In northern California, where firefighters struggled for a sixth day against a 76,000-acre blaze in Sonoma County's wine-making region, high-wind forecasts prompted Pacific Gas and Electric Co to impose a new round of blackouts for nearly 600,000 homes and business.

That included about 400,000 customers blacked out in a power shut-off that PG&E instituted days earlier, the company said.

Early Wednesday, PG&E announced that it had restored about 73 percent of the 970,000 or so customers affected in earlier shutoffs.

Utilities serving Southern California's more highly urbanized areas have imposed smaller-scale outages.

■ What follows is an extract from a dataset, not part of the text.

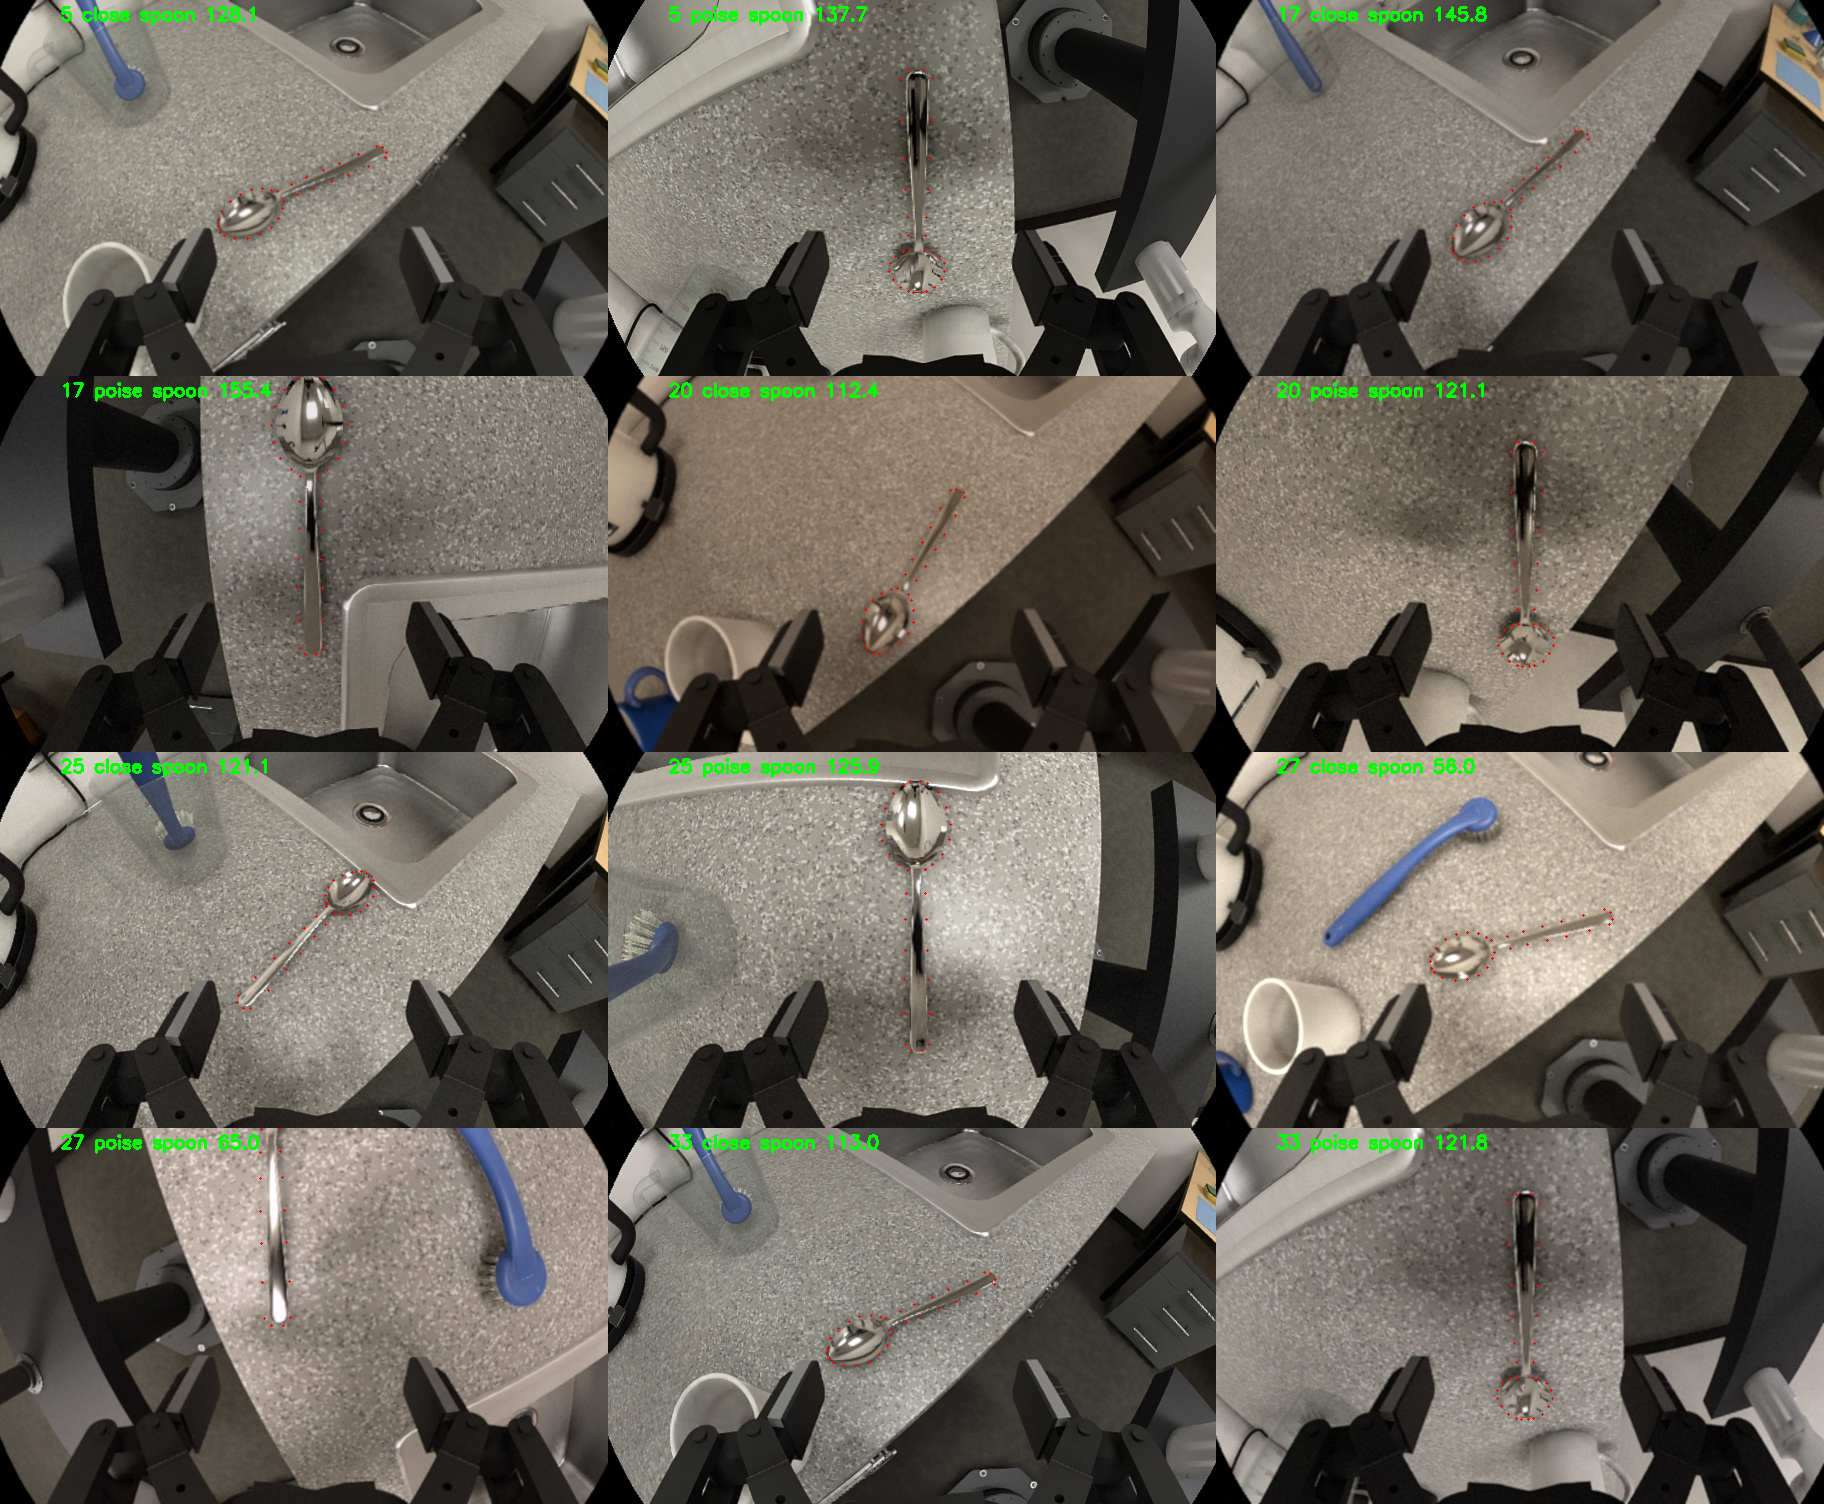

Announcing preliminary findings of its Getty fire investigation, the Los Angeles Fire Department said the blaze probably started when a tree branch snapped off in high winds landed on power lines, producing sparks and "arcing" that ignited nearby brush.

The lines, which are operated by the city's Department of Water and Power (DWP), remained intact, the statement said.

PG&E has been implicated in the Sonoma County blaze, dubbed the Kincade fire. The utility acknowledged last week that the Kincade fire broke out near a damaged PG&E transmission tower at about the time a live high-voltage line carried by that tower malfunctioned.

The company, whose mass power shutdowns have drawn harsh criticism from the governor, filed for bankruptcy in January, citing $30 billion in potential liability from a series of deadly fires sparked by its equipment in 2017 and 2018.

Citing progress made against the Kincade fire, Newsom said the number of evacuees in northern California had diminished from 190,000 at the peak of that blaze to 130,000 on Tuesday.

Property losses from the Kincade, listed at 15% contained, were put at 189 homes and other structures, double Monday's tally.


The size of the Getty fire's evacuation zone was reduced by roughly 3,000 homes on Tuesday but residents of about 7,000 dwellings remained displaced, fire officials said. At least a dozen homes have been destroyed so far.